Szanowni Państwo,

od dłuższego czasu zadajemy sobie pytanie czym tak naprawdę jest kredyt bankowy. Czy jest to specjalna forma pożyczki, czy jednak coś innego. Problem jest o tyle istotny, że nie tylko my ale i banki mają z tym problem, a to może doprowadzić do sytuacji w której nasze umowy kredytowe mogą okazać się pożyczkami. Mogą także być niezgodne z prawem.
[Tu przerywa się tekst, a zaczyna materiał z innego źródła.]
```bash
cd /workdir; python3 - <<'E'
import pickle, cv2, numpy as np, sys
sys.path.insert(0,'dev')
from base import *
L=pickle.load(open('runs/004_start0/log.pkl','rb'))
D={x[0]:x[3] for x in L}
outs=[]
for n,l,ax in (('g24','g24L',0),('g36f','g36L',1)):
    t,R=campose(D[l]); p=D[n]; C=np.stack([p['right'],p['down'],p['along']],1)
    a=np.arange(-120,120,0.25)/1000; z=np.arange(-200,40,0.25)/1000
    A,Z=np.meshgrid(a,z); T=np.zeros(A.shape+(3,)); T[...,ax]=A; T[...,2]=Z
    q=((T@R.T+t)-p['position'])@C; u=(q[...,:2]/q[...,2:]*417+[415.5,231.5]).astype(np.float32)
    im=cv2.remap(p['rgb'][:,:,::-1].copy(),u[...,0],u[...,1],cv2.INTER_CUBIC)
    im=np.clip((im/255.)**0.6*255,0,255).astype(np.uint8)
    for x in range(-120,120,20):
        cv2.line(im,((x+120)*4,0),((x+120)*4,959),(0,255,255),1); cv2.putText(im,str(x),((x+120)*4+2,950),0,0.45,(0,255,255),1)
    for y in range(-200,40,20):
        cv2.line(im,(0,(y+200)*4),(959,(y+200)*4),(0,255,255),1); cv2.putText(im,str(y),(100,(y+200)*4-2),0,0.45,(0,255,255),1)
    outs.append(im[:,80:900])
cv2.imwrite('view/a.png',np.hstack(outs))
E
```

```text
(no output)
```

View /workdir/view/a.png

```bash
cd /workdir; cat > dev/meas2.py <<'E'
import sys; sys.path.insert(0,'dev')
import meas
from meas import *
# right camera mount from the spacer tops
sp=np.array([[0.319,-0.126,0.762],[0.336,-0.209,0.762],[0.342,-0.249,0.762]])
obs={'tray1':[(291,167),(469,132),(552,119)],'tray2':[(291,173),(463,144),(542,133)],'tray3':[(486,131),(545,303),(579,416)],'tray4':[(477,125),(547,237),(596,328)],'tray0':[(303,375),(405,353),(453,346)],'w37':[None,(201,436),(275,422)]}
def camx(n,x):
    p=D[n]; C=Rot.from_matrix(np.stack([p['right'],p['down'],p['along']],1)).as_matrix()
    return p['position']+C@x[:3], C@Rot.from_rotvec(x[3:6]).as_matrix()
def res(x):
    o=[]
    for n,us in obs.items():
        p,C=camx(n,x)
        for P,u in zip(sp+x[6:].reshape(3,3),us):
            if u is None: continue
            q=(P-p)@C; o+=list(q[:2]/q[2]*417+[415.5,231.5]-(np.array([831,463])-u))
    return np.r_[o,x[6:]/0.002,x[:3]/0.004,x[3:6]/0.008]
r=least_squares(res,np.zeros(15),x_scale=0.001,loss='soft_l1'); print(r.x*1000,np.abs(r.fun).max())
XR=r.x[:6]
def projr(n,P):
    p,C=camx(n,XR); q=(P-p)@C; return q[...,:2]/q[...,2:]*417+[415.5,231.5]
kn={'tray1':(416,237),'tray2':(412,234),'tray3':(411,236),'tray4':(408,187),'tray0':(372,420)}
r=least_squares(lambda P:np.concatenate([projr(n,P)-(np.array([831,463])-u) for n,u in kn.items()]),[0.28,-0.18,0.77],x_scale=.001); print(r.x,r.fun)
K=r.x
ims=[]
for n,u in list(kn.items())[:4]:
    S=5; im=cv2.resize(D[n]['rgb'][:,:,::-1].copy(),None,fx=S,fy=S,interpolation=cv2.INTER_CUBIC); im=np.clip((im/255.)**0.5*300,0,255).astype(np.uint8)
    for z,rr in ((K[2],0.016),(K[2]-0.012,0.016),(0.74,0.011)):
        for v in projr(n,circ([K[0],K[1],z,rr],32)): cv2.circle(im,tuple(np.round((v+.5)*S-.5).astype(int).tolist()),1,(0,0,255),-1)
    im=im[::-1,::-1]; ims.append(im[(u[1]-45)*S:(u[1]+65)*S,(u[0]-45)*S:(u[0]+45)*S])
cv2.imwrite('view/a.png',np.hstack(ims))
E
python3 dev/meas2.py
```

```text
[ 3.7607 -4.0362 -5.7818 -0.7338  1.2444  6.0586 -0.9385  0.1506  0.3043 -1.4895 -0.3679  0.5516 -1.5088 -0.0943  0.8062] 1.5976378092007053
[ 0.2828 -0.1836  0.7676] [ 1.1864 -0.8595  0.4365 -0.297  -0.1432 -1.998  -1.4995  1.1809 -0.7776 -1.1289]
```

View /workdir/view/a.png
Ważne są szczegóły i interpretacja słów takich jak "kwota" czy "oddać do dyspozycji".

Zapraszam do zapoznania się z moimi rozważaniami nad naturą kredytu. Bezpośrednim powodem napisania tego tekstu było przeczytanie analizy pióra prof.Grzybowskiego opublikowanej w 1976 roku. Wydaje się, że to opracowanie jest protoplastą treści art.69 p.b. 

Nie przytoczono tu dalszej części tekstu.